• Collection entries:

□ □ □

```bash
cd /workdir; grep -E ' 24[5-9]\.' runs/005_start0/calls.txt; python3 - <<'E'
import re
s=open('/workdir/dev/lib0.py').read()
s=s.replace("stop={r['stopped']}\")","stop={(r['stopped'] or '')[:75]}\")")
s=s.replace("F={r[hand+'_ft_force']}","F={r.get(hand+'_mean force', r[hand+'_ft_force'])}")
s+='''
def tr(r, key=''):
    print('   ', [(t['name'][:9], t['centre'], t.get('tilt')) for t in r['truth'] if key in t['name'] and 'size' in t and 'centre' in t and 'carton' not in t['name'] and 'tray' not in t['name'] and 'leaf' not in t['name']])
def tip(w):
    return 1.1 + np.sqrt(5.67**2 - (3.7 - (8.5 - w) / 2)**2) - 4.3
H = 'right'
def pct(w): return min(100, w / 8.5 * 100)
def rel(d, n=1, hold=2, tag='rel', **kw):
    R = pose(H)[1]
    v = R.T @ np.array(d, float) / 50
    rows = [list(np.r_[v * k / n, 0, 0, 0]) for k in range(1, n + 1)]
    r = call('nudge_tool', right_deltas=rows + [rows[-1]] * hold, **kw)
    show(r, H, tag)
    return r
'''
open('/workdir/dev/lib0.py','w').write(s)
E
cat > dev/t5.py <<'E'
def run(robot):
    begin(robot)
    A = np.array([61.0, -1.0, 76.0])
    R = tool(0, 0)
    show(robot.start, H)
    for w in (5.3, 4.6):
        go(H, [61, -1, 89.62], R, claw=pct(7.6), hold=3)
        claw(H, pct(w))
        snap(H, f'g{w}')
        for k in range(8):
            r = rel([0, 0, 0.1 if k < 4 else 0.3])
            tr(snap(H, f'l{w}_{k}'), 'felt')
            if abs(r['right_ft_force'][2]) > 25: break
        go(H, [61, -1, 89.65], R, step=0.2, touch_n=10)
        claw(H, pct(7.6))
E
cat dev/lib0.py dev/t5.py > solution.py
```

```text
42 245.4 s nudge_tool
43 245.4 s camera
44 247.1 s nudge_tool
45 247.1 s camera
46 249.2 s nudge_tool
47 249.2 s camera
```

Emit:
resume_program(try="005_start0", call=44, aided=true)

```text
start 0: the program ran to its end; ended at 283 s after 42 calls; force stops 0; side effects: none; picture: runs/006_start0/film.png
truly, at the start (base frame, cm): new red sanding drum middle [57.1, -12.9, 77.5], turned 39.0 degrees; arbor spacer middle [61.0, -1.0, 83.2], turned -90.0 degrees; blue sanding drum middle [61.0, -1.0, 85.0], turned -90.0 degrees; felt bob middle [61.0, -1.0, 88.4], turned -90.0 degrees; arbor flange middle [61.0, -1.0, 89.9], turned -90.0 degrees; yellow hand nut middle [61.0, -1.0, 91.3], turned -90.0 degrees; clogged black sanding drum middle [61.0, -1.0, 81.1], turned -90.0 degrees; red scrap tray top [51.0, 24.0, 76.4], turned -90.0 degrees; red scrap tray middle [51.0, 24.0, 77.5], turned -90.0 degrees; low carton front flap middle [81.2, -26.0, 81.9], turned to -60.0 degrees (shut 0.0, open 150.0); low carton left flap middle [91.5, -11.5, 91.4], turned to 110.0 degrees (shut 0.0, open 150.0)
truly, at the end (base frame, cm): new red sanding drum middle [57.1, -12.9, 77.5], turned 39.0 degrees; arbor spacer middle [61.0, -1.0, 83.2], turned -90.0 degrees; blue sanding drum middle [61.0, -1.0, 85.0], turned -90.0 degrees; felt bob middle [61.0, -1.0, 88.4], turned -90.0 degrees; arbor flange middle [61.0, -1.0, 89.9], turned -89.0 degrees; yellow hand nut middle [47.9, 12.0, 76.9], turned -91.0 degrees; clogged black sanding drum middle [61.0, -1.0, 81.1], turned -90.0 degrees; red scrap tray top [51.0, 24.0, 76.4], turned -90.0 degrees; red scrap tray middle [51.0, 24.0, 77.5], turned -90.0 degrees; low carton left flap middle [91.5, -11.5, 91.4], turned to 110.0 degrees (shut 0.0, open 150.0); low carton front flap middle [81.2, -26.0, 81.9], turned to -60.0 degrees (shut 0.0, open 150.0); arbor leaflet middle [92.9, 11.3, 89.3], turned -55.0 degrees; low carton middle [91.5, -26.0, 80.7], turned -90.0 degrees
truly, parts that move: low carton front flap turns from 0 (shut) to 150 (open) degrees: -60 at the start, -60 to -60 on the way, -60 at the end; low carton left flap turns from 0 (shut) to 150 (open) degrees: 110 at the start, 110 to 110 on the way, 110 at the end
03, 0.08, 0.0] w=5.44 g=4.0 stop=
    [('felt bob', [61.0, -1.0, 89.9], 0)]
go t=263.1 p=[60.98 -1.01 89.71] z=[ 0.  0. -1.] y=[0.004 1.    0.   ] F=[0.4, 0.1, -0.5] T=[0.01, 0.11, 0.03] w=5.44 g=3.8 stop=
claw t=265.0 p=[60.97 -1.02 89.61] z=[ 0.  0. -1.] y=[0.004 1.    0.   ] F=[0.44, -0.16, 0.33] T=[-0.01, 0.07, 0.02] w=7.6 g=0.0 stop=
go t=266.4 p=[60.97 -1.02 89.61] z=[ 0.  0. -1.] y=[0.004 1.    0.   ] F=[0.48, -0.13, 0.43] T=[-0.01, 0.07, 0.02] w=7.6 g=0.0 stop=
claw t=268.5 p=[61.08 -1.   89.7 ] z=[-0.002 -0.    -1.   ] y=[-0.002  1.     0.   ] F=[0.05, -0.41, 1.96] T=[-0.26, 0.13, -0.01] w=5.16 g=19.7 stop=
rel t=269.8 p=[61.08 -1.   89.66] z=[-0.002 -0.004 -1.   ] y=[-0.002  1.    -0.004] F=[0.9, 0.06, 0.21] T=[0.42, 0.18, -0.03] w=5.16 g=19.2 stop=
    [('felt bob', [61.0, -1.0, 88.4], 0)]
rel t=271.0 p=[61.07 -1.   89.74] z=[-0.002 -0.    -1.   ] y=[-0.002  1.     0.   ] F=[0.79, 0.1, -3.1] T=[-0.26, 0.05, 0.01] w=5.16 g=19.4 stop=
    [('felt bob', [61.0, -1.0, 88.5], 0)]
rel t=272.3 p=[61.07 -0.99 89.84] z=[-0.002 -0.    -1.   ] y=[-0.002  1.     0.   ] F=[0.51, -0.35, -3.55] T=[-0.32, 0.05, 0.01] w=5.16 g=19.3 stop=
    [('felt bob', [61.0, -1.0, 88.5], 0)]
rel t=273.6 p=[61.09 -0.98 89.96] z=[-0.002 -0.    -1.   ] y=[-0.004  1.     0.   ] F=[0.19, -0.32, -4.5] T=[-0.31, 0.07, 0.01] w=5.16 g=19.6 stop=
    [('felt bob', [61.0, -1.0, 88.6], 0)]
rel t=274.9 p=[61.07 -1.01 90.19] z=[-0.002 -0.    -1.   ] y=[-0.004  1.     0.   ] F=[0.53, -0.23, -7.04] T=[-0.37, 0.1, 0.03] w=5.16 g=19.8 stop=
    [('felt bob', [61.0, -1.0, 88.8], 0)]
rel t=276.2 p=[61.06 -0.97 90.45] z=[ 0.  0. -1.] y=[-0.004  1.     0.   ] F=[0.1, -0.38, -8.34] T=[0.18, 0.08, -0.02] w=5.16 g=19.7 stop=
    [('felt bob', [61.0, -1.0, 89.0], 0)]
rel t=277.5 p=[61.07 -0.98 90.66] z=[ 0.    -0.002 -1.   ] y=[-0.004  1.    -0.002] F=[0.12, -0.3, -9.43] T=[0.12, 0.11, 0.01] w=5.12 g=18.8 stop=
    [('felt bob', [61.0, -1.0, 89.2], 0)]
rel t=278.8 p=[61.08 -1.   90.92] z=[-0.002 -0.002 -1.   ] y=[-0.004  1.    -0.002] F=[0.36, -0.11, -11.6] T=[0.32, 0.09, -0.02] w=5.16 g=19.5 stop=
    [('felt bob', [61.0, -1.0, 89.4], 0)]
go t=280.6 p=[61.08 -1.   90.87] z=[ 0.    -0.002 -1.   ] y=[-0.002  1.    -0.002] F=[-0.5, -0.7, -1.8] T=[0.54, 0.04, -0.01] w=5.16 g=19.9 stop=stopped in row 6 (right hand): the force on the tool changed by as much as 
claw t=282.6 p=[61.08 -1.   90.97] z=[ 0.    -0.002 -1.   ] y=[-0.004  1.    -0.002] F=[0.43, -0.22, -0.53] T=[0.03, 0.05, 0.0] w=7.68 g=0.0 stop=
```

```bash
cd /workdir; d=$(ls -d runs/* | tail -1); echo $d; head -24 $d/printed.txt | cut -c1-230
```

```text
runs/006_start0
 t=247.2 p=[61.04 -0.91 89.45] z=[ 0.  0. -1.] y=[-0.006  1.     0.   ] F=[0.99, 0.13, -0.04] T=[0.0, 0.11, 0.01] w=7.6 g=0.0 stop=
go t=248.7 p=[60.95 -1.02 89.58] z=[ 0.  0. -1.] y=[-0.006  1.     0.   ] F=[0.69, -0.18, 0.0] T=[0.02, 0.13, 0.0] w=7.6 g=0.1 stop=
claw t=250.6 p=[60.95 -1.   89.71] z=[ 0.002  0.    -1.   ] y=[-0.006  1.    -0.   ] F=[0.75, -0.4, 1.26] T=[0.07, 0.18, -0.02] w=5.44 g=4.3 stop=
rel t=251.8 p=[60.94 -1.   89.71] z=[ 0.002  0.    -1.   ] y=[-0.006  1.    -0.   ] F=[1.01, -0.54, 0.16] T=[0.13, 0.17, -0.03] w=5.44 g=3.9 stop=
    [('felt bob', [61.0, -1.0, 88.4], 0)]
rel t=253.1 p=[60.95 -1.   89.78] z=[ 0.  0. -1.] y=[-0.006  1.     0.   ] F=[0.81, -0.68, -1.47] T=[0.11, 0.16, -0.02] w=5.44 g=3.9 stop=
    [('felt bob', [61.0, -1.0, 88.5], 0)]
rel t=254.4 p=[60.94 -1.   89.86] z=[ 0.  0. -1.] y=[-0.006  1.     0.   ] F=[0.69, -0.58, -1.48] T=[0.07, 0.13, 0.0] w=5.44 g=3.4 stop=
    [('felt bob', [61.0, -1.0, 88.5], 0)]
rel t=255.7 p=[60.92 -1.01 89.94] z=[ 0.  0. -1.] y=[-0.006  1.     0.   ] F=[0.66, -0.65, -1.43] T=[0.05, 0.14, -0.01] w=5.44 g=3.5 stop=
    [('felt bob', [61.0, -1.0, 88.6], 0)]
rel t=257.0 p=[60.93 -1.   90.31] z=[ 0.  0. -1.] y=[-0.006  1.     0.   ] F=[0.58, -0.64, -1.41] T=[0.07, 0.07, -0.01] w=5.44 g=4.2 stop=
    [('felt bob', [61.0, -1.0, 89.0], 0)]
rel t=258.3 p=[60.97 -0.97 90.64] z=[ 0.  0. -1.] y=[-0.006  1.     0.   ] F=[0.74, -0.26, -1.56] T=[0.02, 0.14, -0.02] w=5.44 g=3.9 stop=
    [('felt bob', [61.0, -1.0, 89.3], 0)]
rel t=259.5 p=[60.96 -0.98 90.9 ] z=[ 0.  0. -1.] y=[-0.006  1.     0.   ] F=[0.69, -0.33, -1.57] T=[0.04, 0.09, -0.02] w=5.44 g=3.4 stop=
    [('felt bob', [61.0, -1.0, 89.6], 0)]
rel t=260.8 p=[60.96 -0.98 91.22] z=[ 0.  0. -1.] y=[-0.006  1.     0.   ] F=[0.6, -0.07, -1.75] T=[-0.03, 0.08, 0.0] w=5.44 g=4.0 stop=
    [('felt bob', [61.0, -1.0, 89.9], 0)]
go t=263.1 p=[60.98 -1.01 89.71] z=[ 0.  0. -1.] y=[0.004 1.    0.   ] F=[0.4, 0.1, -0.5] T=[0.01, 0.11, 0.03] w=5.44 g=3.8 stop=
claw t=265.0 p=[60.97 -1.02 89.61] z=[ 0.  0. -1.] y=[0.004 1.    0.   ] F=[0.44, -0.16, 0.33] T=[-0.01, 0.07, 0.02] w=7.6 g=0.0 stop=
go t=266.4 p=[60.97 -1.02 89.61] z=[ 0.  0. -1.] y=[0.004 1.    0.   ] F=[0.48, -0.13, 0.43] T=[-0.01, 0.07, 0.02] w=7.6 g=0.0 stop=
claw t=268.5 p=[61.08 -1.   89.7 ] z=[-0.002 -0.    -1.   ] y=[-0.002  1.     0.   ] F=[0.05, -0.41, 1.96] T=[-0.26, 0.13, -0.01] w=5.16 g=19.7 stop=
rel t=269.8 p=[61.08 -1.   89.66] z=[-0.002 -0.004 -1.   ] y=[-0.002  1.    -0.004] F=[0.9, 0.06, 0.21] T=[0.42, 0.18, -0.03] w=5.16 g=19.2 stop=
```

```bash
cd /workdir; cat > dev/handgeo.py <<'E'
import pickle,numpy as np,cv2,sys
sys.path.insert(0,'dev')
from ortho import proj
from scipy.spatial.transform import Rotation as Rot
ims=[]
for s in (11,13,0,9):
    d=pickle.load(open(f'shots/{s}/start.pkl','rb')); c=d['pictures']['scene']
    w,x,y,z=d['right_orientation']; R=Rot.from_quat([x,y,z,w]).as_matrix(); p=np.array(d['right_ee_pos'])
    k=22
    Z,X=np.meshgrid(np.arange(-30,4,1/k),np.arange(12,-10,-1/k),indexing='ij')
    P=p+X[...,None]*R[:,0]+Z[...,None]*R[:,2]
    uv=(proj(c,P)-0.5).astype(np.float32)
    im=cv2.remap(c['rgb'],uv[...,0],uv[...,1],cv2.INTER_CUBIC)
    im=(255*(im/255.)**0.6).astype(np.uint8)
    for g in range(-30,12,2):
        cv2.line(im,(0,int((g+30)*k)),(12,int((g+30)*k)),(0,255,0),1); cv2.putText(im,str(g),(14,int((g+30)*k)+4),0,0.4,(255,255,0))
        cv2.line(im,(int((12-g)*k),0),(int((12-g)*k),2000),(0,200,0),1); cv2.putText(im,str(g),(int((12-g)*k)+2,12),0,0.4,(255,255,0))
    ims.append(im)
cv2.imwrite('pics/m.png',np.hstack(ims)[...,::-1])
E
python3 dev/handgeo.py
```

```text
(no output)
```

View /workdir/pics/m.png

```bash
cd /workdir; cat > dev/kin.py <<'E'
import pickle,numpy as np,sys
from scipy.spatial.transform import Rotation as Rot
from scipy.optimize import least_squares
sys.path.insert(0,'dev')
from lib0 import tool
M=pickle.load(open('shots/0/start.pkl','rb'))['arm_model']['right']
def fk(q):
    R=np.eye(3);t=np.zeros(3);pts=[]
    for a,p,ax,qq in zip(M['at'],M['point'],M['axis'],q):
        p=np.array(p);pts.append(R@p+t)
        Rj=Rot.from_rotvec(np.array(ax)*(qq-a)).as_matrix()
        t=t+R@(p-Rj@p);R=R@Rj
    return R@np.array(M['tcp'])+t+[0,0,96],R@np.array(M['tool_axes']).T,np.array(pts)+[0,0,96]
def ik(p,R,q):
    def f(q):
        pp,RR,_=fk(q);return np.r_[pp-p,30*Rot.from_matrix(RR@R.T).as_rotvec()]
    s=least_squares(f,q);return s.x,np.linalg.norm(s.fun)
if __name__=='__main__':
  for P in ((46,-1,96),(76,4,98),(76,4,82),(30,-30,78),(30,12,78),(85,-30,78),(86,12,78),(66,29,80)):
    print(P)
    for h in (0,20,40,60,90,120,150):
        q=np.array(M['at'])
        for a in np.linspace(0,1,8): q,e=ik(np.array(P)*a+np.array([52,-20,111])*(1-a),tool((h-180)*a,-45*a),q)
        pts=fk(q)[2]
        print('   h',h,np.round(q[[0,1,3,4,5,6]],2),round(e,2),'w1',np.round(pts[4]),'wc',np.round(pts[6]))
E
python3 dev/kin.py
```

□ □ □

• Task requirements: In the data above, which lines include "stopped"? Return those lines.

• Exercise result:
s=s.replace("stop={r['stopped']}\")","stop={(r['stopped'] or '')[:75]}\")")
go t=280.6 p=[61.08 -1.   90.87] z=[ 0.    -0.002 -1.   ] y=[-0.002  1.    -0.002] F=[-0.5, -0.7, -1.8] T=[0.54, 0.04, -0.01] w=5.16 g=19.9 stop=stopped in row 6 (right hand): the force on the tool changed by as much as 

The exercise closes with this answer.